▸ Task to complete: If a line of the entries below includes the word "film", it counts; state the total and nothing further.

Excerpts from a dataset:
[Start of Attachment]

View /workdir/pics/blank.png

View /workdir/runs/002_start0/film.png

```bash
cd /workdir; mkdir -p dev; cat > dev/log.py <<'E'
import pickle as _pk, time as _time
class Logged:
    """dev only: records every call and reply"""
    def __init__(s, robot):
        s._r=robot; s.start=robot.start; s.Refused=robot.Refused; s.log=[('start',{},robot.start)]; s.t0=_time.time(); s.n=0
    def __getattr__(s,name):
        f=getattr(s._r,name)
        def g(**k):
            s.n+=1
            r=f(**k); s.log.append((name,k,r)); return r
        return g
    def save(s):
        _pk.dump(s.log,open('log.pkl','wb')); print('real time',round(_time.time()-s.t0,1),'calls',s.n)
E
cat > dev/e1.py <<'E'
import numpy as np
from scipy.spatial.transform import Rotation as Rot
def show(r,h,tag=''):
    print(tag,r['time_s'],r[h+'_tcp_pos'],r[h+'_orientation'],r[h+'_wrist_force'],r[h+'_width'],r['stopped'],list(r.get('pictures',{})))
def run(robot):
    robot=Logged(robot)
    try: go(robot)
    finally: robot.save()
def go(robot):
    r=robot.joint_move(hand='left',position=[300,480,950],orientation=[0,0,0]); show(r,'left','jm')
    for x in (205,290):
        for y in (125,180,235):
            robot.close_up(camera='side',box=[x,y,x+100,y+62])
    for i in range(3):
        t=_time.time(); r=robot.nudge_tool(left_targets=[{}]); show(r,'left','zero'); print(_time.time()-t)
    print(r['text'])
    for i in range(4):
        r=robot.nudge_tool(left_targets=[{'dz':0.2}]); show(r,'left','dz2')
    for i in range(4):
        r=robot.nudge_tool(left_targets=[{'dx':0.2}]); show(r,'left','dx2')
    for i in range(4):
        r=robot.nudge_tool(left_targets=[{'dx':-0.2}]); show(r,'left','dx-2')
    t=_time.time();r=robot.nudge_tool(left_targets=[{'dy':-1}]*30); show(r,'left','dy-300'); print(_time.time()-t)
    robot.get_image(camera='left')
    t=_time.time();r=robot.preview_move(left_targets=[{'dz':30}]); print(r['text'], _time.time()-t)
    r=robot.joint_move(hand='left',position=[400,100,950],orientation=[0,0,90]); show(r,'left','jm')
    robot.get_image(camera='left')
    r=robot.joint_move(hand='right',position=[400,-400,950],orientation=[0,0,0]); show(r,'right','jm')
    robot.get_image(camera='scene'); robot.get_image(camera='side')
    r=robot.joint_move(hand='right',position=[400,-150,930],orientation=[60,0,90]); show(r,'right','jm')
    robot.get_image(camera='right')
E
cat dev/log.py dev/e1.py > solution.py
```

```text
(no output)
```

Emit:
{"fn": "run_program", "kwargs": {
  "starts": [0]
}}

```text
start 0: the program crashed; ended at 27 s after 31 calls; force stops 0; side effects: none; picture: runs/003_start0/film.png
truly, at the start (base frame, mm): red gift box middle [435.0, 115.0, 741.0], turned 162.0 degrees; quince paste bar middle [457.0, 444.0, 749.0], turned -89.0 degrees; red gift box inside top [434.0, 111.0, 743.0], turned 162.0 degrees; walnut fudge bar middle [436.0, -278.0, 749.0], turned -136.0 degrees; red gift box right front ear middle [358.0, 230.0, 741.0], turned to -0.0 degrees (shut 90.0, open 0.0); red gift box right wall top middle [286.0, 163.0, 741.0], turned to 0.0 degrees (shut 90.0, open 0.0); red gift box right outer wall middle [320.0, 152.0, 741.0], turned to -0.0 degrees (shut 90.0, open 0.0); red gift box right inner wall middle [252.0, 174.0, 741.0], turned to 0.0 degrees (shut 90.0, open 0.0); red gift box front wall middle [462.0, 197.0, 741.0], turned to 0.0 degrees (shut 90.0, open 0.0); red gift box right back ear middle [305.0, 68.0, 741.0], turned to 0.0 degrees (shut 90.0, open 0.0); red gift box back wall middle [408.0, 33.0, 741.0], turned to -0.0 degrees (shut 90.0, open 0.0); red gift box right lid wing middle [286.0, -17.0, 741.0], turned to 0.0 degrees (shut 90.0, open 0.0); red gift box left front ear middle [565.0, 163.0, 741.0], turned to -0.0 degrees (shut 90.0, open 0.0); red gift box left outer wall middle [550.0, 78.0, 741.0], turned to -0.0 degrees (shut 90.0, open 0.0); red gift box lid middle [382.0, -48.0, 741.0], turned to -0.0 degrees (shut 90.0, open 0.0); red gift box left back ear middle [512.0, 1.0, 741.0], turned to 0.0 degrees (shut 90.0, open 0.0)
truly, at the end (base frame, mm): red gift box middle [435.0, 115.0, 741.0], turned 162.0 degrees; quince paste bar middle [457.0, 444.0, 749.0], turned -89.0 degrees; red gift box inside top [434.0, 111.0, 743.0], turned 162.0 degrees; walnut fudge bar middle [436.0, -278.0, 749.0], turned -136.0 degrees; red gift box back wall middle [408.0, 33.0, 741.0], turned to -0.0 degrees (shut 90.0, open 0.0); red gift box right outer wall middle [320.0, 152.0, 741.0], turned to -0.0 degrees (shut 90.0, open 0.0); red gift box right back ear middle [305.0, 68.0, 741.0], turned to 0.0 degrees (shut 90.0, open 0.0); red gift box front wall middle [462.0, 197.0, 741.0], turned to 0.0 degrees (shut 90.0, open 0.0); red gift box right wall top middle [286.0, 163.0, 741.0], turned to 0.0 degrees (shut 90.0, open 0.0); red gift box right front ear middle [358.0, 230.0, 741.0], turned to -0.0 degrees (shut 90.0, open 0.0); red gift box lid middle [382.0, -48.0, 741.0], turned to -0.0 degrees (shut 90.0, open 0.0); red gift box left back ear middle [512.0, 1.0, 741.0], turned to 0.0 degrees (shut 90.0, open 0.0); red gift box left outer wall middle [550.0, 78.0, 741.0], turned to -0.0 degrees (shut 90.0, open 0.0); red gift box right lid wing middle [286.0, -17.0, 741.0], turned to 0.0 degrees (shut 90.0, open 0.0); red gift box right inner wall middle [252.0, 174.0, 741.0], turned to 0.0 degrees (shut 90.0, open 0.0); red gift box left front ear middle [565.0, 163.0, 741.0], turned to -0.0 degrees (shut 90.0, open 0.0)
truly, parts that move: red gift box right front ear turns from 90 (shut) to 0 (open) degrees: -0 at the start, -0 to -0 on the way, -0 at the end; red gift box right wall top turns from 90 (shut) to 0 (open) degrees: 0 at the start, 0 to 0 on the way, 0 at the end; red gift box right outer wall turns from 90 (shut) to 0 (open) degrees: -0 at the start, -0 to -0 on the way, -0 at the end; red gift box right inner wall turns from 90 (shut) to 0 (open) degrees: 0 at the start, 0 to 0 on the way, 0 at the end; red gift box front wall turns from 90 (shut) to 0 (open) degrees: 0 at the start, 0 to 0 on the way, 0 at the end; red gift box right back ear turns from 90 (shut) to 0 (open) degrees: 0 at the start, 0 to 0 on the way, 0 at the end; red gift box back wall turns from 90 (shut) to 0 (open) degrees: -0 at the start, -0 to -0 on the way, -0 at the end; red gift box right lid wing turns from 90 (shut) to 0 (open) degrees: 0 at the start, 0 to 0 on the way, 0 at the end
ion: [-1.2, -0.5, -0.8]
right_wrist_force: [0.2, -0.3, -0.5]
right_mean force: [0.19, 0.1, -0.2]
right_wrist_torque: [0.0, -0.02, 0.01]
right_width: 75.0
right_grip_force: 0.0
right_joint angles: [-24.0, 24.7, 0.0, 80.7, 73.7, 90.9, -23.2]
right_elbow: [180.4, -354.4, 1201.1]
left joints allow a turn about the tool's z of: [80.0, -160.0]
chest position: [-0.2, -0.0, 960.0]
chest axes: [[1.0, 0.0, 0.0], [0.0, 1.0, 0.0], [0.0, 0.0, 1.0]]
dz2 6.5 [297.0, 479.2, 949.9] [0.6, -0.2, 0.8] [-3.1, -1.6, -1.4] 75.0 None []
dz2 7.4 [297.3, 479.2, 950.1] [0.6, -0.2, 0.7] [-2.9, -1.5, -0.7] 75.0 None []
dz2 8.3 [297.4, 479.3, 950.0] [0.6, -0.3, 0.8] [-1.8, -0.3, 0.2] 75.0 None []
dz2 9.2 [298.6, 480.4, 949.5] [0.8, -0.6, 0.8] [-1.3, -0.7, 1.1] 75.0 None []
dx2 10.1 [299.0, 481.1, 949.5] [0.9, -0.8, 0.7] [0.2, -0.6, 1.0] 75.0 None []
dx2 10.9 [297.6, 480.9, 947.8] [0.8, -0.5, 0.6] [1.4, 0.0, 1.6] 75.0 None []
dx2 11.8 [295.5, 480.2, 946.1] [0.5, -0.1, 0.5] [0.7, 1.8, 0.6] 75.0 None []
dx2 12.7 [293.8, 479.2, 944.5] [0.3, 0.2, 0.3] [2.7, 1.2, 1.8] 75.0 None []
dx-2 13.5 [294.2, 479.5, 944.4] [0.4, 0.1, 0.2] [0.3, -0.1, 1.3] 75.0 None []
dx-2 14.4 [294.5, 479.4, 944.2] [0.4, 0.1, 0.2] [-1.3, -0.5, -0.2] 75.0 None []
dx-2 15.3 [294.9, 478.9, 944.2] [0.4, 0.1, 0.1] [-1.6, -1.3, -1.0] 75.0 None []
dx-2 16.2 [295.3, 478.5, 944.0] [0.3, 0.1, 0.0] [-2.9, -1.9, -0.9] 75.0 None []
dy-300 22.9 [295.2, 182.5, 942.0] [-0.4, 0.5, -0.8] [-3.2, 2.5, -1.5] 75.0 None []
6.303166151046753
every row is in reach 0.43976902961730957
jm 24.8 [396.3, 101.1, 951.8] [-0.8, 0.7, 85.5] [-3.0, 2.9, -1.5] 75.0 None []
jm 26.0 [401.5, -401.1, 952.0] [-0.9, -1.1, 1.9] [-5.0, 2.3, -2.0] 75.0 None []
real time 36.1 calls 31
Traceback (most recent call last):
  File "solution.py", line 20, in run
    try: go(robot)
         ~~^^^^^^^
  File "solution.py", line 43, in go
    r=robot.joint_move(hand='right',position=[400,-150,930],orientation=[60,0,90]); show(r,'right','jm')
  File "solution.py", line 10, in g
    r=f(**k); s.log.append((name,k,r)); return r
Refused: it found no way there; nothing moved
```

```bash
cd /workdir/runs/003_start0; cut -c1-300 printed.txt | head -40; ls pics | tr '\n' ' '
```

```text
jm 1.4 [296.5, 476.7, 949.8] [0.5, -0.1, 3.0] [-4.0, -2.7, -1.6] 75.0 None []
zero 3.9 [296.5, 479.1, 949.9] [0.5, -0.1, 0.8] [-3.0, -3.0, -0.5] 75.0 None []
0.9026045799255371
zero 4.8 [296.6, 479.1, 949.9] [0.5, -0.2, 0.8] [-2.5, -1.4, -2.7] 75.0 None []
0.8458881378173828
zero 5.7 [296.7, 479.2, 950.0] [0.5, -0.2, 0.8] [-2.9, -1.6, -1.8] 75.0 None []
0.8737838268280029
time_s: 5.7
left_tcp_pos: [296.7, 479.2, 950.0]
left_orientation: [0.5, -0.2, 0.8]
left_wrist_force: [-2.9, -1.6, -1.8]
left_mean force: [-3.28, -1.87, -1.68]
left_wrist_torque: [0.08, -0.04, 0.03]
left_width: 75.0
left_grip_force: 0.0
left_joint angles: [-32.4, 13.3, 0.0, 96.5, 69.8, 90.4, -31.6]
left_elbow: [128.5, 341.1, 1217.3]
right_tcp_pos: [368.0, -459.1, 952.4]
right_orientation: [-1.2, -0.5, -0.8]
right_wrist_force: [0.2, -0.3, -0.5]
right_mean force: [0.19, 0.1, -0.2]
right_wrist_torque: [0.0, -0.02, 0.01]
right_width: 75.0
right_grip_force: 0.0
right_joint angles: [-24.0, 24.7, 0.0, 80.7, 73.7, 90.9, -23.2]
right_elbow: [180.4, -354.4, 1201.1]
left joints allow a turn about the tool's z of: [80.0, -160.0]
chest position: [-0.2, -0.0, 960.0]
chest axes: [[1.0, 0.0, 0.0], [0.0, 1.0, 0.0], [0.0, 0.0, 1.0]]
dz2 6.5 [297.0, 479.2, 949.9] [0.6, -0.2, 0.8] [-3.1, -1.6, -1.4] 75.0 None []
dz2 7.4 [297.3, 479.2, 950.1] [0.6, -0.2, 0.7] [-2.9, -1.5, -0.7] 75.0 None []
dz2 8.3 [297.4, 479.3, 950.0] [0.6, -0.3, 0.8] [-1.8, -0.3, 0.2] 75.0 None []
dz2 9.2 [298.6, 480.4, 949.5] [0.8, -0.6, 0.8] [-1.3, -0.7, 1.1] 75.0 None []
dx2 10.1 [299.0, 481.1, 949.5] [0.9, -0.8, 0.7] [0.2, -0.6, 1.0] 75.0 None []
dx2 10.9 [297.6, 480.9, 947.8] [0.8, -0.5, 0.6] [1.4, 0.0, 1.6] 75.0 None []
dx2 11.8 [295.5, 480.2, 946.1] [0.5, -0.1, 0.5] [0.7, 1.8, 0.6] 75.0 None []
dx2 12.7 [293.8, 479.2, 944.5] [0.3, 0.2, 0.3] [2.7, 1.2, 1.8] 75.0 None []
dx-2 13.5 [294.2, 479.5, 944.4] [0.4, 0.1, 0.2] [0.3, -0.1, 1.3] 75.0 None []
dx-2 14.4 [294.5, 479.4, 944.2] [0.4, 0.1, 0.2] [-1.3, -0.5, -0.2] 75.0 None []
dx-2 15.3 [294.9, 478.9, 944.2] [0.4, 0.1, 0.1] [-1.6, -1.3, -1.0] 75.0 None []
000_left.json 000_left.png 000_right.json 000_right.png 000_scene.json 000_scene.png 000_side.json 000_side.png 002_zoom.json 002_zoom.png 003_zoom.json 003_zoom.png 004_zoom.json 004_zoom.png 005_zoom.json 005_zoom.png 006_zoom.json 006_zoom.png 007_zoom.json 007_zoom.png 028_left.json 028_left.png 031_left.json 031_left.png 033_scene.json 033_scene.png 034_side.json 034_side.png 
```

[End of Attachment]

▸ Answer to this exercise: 2